Comparative Apparent Hydraulic Conductance, Leaf Gas Exchange, and Water Resource Partitioning of Populus euphratica Trees and Saplings

Water acquisition via the root system of woody species is a key factor governing plant physiology. In order to compare the impact of water acquisition on the hydraulic and photosynthetic characteristics of different-sized Populus euphratic, which is a desert riparian tree species, we quantified leaf hydraulic conductance (K-L), stomatal conductance (g(s)), net photosynthetic rate (P-N), predawn and midday leaf water potential (psi), and the stem delta O-18 of the saplings and mature trees. The results showed that the saplings had a lower predawn leaf water potential (psi(pd)) and soil-to-leaf water potential gradient (Delta psi) and a higher K-L than the mature trees but had a similar g(s) and P-N to the mature trees. In arid zones, probably due to root limitation, the saplings were more likely to use unreliable topsoil water (<80 cm), whereas the mature trees typically uptake reliable deep soil water (>80 cm) and groundwater due to having deeper root systems.
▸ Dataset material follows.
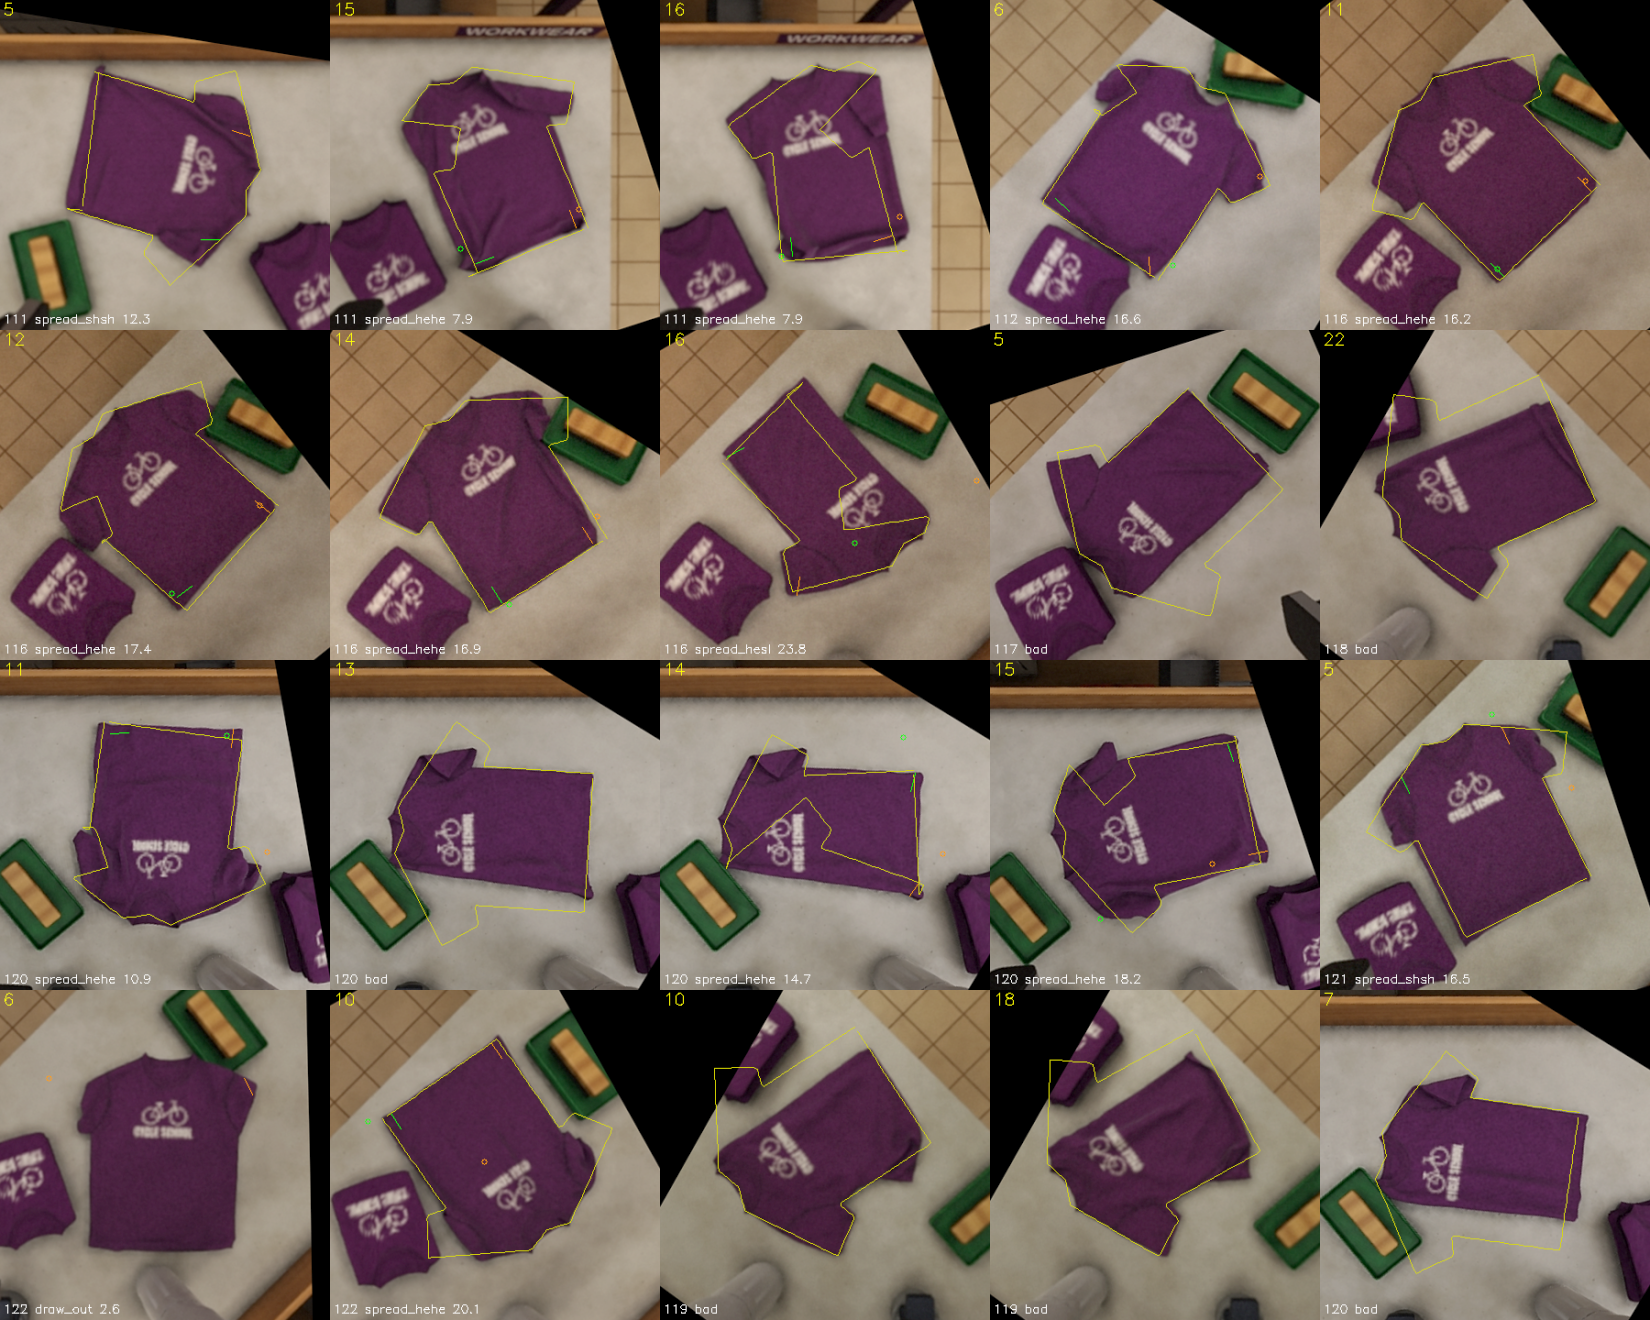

The unreliability of the water supply might make saplings hold a higher hydraulic conductance to ensure that the water is transported efficiently to the leaves and to satisfy their transpiration need. In contrast, the mature trees, which uptake the more reliable deeper water resources, had a relatively low leaf-specific hydraulic conductance because of the increased path length versus the saplings. However, adult trees can maintain stomatal conductance by upregulating Delta psi, thereby facilitating their ability to maintain a carbon assimilation rate similar to that of the saplings. This regulating behavior benefits mature trees' net carbon gain, but it comes at the expense of an increased risk of hydraulic failure. These results imply that the top priority for saplings should be to maintain hydraulic system functioning, whereas, for mature trees, the priority is to assure stable net carbon gain for their growth.